The Whistler Housing Authority’s 2002 survey of housing needs, released a couple of weeks ago, seems to contain good news, at first glance.

"The recent trends of slower growth in the workforce, fewer unfilled positions, and more employees living outside of municipal boundaries suggest that Whistler may have an opportunity to begin to ‘catch up’ in effectively addressing the lack of affordable housing in the area for employees," the report concludes optimistically.

But while some trends are promising the survey also shows that there is still a significant problem. For example, 48 per cent of Whistler employees spent more than 30 per cent of their income on rent last winter. Canada Mortgage and Housing Corporation defines affordable housing as costing 30 per cent, or less, of an individual’s monthly income.

And while growth in the winter workforce seems to have levelled off at about 2.5 per cent annually, it’s still growth. Businesses continue to require more employees each winter. This even held true last winter when, after the events of Sept. 11, most people were anticipating declines in business.

The survey found that the number of employees required throughout the resort this winter is expected to increase again. As well, nearly one in five large employers and one in 10 smaller employers were not able to achieve full staffing levels last winter. Again, the trend is positive – the number of unfilled positions was less than it was the previous winter – but the reality was an estimated 272 positions could not be filled. That means at some businesses customers weren’t getting the service they should receive, and that hurts the whole town.

The proportion of employees living outside Whistler continues to increase. One of the WHA’s primary goals, stated in its 2000 report, is to house 80 per cent of Whistler’s workforce within municipal boundaries, with one in three of those people living in resident-restricted homes. That percentage has dropped in each of the last three winters, and was at 75 per cent last winter.

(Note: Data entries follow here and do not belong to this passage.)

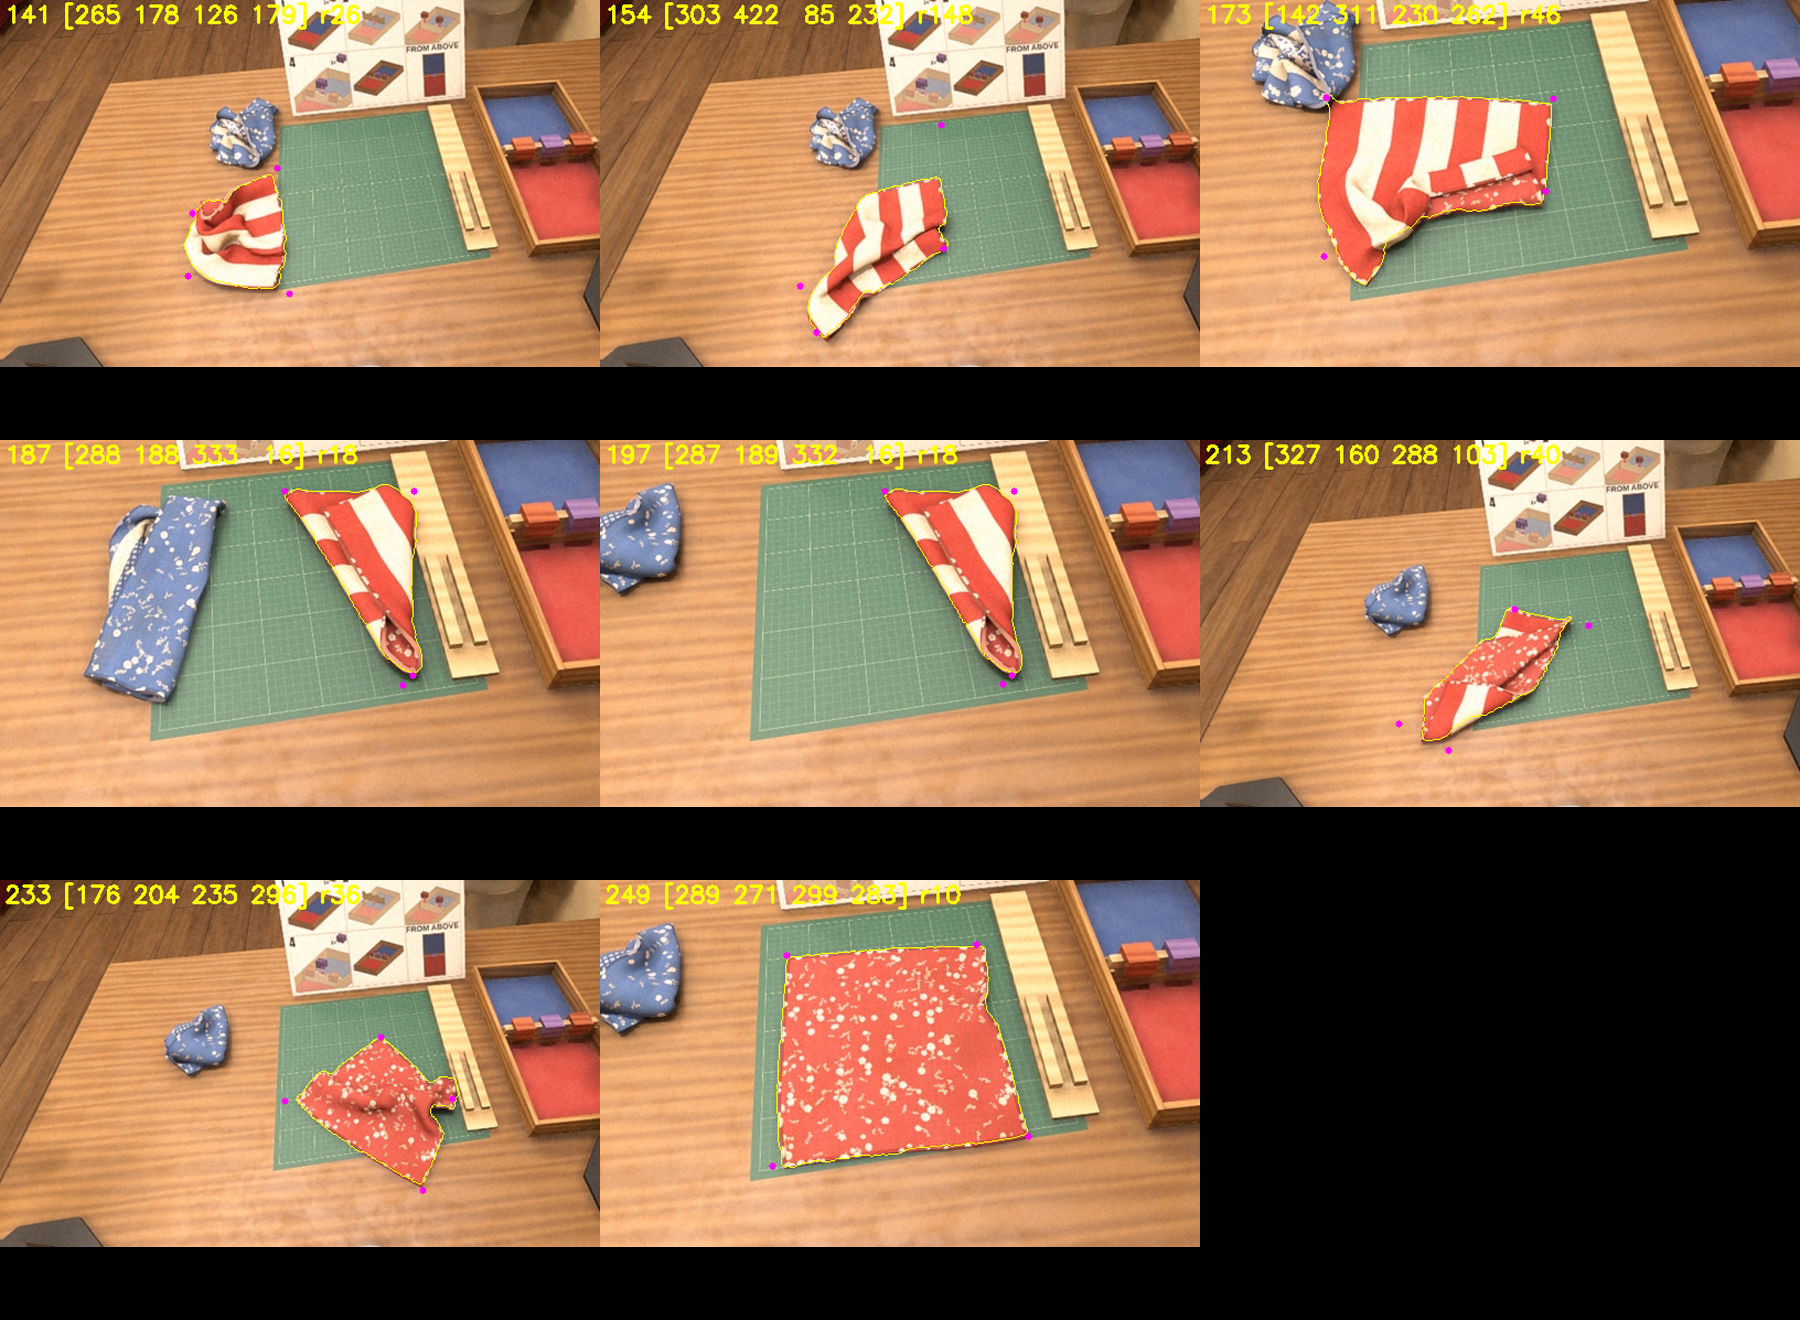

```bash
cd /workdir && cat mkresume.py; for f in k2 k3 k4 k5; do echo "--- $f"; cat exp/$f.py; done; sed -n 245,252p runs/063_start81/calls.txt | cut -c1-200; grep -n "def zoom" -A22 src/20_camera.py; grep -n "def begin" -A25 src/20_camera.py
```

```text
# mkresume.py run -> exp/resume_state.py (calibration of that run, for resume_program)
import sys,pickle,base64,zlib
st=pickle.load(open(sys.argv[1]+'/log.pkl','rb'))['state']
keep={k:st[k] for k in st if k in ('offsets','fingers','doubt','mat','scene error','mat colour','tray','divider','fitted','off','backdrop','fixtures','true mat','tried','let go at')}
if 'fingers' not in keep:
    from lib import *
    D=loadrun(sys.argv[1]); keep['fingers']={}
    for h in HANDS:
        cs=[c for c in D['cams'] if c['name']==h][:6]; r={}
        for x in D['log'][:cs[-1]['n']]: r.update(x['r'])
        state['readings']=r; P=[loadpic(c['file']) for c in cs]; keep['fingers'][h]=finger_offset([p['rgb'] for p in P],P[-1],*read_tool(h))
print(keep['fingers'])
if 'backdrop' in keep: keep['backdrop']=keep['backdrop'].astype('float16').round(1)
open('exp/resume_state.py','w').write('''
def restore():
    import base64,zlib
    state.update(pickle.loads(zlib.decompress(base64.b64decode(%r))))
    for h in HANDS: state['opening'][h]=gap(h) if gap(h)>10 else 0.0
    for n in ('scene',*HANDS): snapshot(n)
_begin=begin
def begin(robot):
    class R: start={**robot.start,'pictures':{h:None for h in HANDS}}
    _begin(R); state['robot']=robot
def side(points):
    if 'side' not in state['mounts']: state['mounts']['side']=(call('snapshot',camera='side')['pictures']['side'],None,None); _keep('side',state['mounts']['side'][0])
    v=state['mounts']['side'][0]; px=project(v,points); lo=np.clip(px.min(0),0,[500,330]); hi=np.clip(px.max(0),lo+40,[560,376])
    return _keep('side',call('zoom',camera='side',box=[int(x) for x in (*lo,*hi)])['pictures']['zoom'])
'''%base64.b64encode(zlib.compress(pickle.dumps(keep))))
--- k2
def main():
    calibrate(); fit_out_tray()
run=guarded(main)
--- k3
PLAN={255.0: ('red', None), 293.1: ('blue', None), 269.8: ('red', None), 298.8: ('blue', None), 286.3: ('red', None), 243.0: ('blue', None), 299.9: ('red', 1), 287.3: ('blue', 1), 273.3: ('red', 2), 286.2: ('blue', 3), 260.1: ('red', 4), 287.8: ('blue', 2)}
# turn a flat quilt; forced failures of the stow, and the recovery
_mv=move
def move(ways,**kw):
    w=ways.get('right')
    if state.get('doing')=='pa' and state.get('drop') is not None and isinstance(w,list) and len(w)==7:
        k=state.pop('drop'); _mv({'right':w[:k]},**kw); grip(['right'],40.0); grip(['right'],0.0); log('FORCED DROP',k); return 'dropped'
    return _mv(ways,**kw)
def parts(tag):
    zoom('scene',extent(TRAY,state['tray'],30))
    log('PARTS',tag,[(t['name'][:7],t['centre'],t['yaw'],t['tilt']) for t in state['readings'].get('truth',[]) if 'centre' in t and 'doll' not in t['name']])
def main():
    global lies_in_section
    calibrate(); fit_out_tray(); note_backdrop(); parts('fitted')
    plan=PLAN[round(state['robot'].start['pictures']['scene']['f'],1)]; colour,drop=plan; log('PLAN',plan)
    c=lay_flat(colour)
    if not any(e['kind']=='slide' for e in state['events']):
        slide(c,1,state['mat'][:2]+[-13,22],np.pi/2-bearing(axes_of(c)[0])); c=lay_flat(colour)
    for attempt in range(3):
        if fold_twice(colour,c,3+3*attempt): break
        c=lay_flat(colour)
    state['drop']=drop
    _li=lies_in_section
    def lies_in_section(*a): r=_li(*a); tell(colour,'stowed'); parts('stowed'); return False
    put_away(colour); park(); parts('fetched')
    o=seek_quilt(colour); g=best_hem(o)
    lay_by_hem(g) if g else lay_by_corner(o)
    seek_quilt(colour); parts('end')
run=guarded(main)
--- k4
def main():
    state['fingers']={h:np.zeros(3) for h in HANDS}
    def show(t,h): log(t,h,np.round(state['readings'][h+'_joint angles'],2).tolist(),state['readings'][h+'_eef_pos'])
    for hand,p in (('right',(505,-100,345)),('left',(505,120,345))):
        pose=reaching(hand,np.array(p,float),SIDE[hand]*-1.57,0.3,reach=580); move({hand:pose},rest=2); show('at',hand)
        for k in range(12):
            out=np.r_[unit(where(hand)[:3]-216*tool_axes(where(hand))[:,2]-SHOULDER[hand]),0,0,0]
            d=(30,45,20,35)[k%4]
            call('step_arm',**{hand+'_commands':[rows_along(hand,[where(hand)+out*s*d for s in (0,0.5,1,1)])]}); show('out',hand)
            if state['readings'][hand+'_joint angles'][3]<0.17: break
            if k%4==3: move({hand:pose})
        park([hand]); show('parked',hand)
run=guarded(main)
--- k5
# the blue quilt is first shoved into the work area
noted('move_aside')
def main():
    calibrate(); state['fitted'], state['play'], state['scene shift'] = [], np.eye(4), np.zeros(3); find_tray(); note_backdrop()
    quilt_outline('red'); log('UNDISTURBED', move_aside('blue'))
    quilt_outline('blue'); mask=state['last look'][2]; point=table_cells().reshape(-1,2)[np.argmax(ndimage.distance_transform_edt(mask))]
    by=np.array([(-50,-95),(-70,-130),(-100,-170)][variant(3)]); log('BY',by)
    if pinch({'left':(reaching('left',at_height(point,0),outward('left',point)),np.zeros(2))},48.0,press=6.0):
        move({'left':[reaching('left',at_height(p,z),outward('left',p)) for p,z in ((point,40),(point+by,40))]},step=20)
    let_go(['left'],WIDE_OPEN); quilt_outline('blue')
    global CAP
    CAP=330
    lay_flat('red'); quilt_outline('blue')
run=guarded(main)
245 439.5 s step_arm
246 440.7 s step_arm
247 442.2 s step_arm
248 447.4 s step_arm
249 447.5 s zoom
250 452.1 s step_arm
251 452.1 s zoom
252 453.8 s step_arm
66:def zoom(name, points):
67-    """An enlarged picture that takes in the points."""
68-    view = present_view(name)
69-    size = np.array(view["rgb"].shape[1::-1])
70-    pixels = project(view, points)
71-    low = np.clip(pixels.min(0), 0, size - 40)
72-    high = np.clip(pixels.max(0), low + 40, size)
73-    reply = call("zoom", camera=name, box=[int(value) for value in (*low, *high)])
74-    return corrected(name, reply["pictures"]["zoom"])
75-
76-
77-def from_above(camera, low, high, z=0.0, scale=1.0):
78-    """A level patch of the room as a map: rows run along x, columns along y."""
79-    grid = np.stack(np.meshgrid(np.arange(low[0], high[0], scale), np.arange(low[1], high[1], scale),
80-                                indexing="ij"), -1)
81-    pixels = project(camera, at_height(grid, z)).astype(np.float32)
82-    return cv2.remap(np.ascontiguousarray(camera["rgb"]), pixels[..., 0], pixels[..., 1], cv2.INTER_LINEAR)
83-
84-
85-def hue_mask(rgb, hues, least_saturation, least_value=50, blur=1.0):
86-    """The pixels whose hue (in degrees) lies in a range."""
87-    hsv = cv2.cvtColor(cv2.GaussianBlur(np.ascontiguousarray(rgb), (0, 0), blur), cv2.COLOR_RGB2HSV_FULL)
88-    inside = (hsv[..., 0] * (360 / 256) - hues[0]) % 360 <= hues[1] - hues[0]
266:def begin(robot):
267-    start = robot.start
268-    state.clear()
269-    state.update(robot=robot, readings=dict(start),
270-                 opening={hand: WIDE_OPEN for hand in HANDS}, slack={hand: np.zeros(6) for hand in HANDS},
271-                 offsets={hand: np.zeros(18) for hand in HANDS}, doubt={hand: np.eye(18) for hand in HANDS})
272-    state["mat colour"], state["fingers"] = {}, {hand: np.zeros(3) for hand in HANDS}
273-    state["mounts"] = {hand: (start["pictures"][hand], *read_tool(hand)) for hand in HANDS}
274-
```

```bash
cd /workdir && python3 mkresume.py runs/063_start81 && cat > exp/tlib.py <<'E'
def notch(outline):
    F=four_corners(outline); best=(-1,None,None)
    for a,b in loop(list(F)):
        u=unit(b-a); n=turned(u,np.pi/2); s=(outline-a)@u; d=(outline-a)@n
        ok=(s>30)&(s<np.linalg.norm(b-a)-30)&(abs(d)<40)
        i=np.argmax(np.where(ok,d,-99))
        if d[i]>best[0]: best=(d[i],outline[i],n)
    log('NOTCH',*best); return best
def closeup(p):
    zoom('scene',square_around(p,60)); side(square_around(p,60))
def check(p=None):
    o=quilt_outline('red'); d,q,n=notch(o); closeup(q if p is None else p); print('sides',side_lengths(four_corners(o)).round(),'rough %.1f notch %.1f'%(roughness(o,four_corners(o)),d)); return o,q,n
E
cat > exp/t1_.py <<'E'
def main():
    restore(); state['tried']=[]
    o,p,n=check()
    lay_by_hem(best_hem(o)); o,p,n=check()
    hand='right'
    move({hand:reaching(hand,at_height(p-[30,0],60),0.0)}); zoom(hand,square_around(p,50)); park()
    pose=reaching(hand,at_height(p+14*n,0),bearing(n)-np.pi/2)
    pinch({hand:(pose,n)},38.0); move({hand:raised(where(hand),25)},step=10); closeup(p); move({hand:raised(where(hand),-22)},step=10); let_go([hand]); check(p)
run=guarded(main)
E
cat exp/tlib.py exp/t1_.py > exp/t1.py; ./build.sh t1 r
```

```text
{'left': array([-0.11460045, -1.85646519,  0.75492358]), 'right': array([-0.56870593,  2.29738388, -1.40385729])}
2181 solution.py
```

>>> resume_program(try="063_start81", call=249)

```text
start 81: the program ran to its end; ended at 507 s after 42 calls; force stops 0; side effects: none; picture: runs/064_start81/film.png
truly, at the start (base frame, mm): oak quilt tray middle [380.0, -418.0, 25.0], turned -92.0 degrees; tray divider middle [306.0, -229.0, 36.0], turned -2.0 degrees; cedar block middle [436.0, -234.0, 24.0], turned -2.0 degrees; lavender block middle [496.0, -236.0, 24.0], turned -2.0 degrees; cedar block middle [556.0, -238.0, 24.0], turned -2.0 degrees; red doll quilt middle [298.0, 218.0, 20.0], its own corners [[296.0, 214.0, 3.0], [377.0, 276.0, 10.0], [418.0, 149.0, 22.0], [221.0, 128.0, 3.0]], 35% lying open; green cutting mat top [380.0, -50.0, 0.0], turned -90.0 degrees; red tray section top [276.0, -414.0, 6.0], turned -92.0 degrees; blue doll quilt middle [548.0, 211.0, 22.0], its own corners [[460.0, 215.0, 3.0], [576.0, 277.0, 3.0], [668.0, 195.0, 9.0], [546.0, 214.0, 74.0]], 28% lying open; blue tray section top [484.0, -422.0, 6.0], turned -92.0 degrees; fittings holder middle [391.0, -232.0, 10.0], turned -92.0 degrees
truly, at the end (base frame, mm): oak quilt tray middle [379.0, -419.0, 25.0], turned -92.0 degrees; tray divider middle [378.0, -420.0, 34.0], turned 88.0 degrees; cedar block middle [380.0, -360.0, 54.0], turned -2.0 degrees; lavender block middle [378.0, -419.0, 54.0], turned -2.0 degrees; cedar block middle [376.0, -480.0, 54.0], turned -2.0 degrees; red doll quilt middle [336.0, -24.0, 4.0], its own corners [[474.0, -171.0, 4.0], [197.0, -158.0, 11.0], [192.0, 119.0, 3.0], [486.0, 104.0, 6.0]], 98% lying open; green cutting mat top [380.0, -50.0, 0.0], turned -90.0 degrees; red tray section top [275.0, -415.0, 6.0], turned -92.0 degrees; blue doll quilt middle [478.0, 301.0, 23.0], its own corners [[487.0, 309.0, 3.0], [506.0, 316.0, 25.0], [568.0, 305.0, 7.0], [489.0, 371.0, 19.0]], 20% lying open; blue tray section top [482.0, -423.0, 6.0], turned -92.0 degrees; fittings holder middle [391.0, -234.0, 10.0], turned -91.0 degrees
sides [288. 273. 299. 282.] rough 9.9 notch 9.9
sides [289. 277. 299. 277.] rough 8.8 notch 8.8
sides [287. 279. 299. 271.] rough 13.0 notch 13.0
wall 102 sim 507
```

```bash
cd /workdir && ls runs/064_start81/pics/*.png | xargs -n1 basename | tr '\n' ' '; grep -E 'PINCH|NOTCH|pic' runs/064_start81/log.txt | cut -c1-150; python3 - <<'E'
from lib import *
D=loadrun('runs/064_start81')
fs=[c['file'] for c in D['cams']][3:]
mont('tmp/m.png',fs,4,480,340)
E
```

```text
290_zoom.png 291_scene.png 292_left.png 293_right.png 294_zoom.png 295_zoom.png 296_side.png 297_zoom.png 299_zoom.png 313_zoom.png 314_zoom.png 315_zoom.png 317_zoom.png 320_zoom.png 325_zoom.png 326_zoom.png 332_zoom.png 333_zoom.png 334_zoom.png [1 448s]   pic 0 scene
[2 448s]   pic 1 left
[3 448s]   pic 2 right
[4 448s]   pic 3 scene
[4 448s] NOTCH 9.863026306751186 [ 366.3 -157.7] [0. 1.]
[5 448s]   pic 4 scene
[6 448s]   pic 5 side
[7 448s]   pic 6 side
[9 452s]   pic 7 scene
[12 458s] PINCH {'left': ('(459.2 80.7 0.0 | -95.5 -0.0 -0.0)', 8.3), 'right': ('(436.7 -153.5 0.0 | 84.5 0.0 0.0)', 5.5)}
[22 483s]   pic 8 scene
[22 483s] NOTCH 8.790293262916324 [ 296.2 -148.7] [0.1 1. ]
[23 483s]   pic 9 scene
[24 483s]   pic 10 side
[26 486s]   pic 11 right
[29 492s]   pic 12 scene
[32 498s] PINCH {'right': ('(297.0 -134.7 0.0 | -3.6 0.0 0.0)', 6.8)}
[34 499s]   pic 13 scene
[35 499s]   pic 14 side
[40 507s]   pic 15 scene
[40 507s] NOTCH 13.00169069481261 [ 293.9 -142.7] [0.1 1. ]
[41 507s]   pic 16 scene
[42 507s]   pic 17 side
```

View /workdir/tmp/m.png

The survey lends facts and figures to a problem that nearly everyone has anecdotal evidence of. The question is how to address the problem.

The current thinking at municipal hall seems to be Whistler can’t build its way out of the problem. If more and more resident-restricted and seasonal-employee housing is created, more and more businesses will locate here, fuelling the demand for more employees and more housing. In the meantime, the valley will have exceeded its capacity for development. While there is some support at municipal hall for one more seasonal-employee apartment building, there is no money.

What there is now, more than ever, is gentrification eroding the supply of suites and older homes, which have traditionally housed the bulk of Whistler employees. And if you combine gentrification with the survey’s finding that employee numbers are still increasing (and will jump significantly when the Four Seasons hotel opens next winter), then building more restricted housing would seem to be at least part of the solution.

Another factor available now, that hasn’t always been present, is interest from the local business community in addressing the housing problem. That interest was sparked, belatedly, by council turning down development proposals from John Zen and Tim Regan 18 months ago that included significant employee housing. On the positive side, a survey of members of the chamber of commerce last winter indicated businesses had significant interest in leasing housing for their employees if it became available.

But whether the solution is building more restricted housing or protecting existing housing stocks from gentrification, or a combination of the two, a plan to achieve that end is required. As Councillor Ken Melamed said following the presentation of the WHA survey, a new policy is needed.

Without it employees, businesses and the resort suffer. But even more damaging in the long term is the growing sense among many that Whistler is no longer a place of opportunity.